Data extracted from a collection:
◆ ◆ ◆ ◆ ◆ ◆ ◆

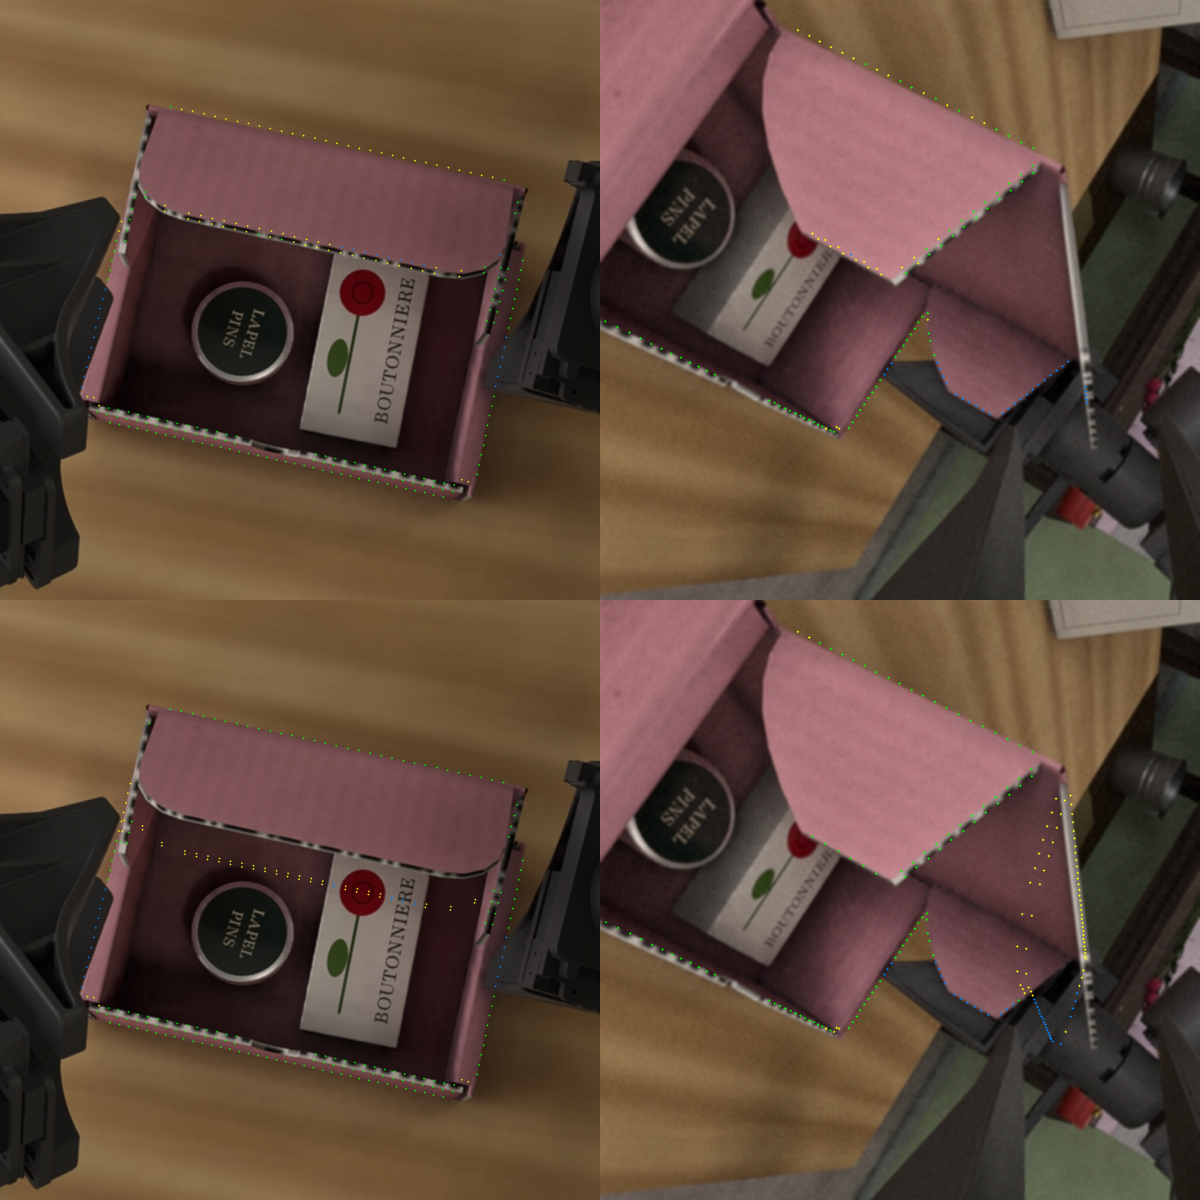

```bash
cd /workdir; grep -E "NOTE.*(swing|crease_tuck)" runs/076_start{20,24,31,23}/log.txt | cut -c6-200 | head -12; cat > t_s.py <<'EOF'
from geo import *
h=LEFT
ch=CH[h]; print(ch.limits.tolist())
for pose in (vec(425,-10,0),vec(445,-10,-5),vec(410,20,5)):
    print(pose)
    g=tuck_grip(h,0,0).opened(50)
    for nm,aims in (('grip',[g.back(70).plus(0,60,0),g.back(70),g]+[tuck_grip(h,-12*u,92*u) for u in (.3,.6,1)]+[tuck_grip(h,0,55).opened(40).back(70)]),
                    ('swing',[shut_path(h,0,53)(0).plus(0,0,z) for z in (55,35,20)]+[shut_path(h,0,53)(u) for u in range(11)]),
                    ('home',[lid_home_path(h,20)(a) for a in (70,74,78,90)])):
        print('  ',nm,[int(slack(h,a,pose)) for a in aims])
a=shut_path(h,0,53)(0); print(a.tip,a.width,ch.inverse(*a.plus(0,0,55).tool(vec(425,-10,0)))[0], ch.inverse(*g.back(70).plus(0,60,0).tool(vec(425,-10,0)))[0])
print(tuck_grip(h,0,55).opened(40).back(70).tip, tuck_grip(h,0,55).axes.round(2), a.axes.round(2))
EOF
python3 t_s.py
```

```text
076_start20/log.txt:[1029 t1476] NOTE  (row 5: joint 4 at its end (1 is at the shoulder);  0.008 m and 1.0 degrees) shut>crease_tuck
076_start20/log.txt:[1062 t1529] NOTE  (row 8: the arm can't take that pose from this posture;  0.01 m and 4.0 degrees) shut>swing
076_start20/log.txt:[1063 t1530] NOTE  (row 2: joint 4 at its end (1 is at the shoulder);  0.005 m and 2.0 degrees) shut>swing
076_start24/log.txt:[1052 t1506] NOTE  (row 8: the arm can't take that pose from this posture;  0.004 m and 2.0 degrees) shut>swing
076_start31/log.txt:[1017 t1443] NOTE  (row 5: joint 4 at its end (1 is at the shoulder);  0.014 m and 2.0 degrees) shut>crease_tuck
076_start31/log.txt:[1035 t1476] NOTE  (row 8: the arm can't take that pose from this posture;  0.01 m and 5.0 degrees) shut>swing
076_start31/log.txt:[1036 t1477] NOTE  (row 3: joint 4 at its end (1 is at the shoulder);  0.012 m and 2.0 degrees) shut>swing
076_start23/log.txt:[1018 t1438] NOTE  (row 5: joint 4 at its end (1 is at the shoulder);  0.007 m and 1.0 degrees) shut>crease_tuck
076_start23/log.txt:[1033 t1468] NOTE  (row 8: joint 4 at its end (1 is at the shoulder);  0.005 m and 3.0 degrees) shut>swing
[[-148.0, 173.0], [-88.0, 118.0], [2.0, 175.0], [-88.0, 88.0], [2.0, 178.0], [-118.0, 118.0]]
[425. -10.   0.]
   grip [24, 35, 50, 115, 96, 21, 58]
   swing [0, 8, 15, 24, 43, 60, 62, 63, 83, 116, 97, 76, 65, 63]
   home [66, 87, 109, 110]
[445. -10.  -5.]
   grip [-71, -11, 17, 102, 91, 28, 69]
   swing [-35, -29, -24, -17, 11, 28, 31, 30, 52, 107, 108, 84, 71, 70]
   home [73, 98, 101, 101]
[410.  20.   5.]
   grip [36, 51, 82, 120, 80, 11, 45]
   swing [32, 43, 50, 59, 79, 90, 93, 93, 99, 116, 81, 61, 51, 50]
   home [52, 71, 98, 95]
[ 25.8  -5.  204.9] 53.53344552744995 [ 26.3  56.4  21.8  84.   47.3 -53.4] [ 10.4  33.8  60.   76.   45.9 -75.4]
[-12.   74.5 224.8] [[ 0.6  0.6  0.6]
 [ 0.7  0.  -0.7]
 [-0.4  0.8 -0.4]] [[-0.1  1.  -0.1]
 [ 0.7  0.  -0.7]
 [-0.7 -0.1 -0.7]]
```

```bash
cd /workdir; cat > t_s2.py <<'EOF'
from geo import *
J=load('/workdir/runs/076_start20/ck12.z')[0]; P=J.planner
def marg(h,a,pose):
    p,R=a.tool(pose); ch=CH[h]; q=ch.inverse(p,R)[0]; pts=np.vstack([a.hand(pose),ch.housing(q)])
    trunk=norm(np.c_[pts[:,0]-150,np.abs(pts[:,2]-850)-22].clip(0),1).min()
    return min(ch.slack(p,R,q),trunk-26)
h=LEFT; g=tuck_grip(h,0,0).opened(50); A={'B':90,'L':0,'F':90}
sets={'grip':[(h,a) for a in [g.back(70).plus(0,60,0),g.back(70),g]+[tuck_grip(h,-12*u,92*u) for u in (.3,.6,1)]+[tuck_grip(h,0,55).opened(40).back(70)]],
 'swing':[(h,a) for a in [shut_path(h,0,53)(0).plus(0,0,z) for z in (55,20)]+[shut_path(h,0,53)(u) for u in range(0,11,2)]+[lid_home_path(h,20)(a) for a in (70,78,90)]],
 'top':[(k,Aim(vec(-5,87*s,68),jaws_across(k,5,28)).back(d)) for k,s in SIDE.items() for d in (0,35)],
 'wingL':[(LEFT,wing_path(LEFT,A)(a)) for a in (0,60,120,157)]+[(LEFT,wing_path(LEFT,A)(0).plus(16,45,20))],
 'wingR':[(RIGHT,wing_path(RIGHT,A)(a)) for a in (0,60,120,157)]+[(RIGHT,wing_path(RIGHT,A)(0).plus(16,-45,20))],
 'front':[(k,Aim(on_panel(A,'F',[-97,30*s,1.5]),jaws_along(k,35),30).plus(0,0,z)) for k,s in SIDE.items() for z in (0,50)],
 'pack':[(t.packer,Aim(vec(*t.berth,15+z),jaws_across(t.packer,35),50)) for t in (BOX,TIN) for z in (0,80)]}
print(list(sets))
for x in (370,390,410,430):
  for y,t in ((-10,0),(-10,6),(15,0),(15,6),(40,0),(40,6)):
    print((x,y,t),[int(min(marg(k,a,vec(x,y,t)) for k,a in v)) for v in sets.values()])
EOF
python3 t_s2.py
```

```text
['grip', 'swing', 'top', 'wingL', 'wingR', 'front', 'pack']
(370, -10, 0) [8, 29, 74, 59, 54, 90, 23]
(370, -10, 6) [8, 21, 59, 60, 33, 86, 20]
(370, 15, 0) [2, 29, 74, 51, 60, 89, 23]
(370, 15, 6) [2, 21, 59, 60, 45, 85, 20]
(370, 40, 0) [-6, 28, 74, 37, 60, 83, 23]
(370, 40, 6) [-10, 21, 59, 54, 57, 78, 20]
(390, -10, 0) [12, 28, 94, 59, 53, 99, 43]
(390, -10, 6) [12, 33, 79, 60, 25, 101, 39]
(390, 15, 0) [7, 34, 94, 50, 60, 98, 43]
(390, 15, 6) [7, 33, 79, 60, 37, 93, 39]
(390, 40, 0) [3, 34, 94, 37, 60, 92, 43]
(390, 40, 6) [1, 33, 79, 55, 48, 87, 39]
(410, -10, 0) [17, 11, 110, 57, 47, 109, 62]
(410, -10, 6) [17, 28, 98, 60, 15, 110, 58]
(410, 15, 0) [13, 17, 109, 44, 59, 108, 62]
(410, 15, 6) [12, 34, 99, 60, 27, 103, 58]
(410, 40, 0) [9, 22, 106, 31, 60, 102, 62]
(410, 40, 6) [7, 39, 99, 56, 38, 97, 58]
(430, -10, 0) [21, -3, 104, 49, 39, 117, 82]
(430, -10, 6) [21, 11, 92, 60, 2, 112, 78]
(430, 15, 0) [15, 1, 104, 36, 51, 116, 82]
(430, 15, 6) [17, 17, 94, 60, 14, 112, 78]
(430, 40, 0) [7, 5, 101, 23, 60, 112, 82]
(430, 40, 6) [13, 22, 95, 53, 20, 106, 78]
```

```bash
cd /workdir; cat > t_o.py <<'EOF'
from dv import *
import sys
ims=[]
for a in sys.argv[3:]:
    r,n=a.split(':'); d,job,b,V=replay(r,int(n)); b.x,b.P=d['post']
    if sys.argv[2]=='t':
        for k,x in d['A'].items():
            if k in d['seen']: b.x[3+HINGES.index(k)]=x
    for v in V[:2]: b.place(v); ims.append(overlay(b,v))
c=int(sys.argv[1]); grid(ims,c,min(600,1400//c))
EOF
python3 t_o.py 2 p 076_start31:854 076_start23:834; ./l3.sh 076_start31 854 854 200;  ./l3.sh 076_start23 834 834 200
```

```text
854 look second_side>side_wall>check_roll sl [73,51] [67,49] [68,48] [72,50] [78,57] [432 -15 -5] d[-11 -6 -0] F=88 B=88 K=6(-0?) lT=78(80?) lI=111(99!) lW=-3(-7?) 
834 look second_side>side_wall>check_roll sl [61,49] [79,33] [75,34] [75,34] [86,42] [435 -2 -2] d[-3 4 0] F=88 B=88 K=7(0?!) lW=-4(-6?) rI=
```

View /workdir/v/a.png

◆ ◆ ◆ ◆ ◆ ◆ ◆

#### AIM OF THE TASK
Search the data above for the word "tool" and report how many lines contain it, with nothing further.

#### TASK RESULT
2